さらに元従軍慰安婦の女性たちが共同で生活している京畿道・広州の「ナヌムの家」は2日声明を発表し、「小泉純一郎首相がA級戦犯の位牌が安置された靖国神社を参拝したことは、目に見えないテロ行為」だと非難し、「毎年繰り返される参拝行為に対し、根本的な治癒なしに論評だけを行っている韓国政府と各政党もやはり、このテロの共犯者」とし、「われわれが求める同伴的な韓日関係は、清算されない過去の正しい解決と、日本政府の強い意志によって形成されるということを小泉首相に警告したい」としている。
<<軍事オタクに同調する人々>>
こうしたアジア諸国の人民感情をわざわざ逆なでするような行動や発言を唐突に“初詣で感覚”で平然とやってのける、しかもまったく独り善がりで直情的、自らの立場を客観的に冷静に考えることが出来ずに意固地になって誤りを繰り返す、こんな思慮も分別もない人物は首相失格であり、危険でさえある。ところがこんな人物がえてして世の中を闊歩するものであろう、同じような性格のブッシュ米大統領と肝胆合い照らす仲であり、底知れぬ泥沼の危険な戦争に付き従うことに懸命である。
首相をさらにいびつに変形させたのが石破防衛庁長官であろう。「危険地域に自衛隊派兵する理由」を問われると、「自衛隊が行くところが非戦闘地域だ」と応え、危険地域と言うなら「東京でも女子中学生が突然襲われた」と反論する人物である。このいかにも目つきの悪く、テレビに出ても意味不明の発言を繰り返すこの軍事オタクは、自宅、議員会館、防衛庁長官室に戦艦、戦闘機の模型を所狭しと飾りたて、さらに武器輸出で潤う三菱重工などの「防衛関連株」を多量に持っているという。だからであろう、同長官は1/13、訪問中のオランダ・ハーグ市内で、ミサイル防衛(MD)の共同研究を進めている米国とだけではなく、欧州やロシアとも兵器の開発や生産をしたい。古い自衛艦を東南アジアに輸出したい。そのために武器輸出三原則を見直すという、何とも物騒このうえない見解を公然と披瀝した。
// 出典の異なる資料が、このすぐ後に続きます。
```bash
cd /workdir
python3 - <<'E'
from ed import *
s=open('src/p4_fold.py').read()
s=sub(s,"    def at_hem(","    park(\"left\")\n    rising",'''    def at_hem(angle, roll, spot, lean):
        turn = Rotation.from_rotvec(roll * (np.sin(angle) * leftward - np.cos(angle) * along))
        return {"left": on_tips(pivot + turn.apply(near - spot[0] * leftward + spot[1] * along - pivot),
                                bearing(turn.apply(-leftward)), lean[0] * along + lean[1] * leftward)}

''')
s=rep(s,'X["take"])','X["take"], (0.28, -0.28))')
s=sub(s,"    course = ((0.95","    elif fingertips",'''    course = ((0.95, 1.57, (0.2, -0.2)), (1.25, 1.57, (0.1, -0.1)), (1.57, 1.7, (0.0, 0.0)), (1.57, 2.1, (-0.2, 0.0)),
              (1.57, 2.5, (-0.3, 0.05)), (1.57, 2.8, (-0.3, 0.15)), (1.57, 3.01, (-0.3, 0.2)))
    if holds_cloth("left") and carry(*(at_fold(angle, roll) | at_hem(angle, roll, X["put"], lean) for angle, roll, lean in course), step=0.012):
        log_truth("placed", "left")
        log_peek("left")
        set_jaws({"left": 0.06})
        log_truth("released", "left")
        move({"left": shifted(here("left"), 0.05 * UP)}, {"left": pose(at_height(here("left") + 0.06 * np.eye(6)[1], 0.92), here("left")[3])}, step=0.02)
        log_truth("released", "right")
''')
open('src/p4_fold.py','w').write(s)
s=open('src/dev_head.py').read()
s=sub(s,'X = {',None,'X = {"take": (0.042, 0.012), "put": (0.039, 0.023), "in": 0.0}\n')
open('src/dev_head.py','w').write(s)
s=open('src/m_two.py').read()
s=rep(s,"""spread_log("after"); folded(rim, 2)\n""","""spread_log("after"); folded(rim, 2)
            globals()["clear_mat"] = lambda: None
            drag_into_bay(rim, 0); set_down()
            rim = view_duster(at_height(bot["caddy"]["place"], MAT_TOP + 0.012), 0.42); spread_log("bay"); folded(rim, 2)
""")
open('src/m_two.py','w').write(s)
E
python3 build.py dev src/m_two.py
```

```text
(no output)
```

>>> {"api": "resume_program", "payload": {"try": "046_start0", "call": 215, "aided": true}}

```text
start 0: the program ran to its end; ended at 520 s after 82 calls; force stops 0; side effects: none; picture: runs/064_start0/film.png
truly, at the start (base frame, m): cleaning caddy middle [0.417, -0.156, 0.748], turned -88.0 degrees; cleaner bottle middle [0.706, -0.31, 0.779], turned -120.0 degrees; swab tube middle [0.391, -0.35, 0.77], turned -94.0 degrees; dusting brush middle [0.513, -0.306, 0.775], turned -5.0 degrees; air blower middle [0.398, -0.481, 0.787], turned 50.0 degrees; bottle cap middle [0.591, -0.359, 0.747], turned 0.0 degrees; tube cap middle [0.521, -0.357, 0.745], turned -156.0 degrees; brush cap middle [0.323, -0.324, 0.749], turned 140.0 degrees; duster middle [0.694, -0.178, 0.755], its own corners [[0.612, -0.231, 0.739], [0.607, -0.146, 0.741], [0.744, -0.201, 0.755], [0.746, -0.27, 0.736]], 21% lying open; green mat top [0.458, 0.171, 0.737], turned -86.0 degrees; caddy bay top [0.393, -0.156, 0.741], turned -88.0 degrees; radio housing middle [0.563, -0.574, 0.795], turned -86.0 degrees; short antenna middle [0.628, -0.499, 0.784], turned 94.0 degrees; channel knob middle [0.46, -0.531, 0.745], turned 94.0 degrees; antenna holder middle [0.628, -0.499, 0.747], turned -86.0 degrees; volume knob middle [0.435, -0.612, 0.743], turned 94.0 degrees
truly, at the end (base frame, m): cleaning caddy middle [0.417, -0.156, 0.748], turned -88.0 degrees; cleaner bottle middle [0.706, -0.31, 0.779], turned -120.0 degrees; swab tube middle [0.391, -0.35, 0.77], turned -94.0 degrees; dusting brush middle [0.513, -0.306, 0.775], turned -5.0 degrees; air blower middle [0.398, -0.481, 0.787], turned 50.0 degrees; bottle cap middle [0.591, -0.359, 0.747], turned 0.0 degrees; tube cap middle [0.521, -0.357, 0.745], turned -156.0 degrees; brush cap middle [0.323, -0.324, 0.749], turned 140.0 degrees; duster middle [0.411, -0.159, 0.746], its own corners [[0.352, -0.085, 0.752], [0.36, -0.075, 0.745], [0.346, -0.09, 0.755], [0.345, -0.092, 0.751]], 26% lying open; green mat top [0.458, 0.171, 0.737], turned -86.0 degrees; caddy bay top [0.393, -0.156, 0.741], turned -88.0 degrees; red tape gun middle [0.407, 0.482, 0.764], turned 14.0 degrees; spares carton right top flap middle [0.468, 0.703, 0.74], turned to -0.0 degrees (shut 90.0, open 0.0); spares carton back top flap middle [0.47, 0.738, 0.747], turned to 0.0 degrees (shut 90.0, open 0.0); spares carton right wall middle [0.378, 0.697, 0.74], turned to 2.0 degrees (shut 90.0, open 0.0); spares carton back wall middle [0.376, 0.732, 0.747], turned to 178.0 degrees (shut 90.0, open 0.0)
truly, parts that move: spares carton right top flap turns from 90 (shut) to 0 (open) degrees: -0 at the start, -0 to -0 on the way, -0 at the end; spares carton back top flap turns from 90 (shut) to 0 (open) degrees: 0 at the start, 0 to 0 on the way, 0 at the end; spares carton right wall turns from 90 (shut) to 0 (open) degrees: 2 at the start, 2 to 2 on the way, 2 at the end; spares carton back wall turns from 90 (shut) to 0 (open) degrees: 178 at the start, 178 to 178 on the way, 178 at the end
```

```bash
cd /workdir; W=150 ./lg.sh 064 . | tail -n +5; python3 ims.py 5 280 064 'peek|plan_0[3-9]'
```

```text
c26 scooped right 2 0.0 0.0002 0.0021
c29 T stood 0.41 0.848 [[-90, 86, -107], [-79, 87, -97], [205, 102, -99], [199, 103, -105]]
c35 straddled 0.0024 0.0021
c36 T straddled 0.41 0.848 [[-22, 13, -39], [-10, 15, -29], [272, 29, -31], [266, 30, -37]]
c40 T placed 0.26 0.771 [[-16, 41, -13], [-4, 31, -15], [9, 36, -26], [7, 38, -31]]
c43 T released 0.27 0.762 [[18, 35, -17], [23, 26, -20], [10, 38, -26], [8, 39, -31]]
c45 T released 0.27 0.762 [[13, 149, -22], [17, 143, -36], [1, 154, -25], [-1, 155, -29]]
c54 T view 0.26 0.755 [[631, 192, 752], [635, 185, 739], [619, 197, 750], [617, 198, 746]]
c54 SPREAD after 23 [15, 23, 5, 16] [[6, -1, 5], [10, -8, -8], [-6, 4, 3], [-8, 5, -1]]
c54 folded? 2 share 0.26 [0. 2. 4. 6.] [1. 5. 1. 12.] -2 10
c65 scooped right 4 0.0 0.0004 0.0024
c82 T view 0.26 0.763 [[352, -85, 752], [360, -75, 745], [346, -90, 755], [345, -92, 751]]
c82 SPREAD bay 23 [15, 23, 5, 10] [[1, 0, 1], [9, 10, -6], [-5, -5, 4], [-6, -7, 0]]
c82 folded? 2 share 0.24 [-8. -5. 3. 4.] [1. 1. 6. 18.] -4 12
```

官邸筋はこの発言の火消しにおおわらわであるが、福田官房長官自身が12/18の記者会見で、12/19に政府として導入を決定する「ミサイル防衛」に関連して、武器輸出を事実上、全面禁止した「武器輸出三原則」の見直しを検討する考えを示しおり、明けて今年の1/4放送のNHK番組「日曜討論」の中で 安倍幹事長は「他国との共同作業で新しい防衛システム、新しい武器をつくっていくなかにあって、(武器輸出)三原則が今までの解釈で支障が出てくるのであれば、見直すことが政治家の責任だ」と主張しており、公明党の神崎代表も「ミサイル防衛構想の開発・配備の段階になると、(日米の)共同研究の成果を具体化する必要がある。その限りにおいて、三原則の例外をつくることは、検討の余地がある」とのべているのである。そして民主党の菅代表までもが、「ミサイル防衛については、必要性は感じている」として、「そういうものを進める上で見直しが必要か、検討する余地はある」とのべている。
<<「ビジネスチャンス」>>
この「ミサイル防衛」への参加と武器輸出三原則の見直しに関連しては、すでに昨年11/20の「日米安全保障戦略会議」で相当露骨な発言が繰り返し表明されており、国防族を代表する自民党の久間章生幹事長代理などは「(武器輸出三原則のために)日本の防衛産業は、保有している技術力を生かすビジネスチャンスを失っている。武器輸出制限政策は、一部見直してもいいのではないか」、「十年あまりにわたって減少を続けている防衛庁の正面契約額を、増加に転じるときがきていると思う」などと発言しており、民主党の前原誠司衆院議員に至っては、「(周辺事態で米軍の)武力行使と一体化し、(自衛隊が米軍への)後方支援活動を中止すれば(日米の)同盟関係、信頼関係はずたずたになるだろう。ミサイル防衛を(日米)共同でおこなっていくこと、また、シーレーン(海上交通路)防衛が必要になってくると思うし、そういったことをやっていく上では、憲法の問題でブレークスルー(突破)しなければいけないところはある。憲法を改正し、九条に自衛権を明記して、集団的自衛権の問題もブレークスルーしなければいけない」とまで発言している。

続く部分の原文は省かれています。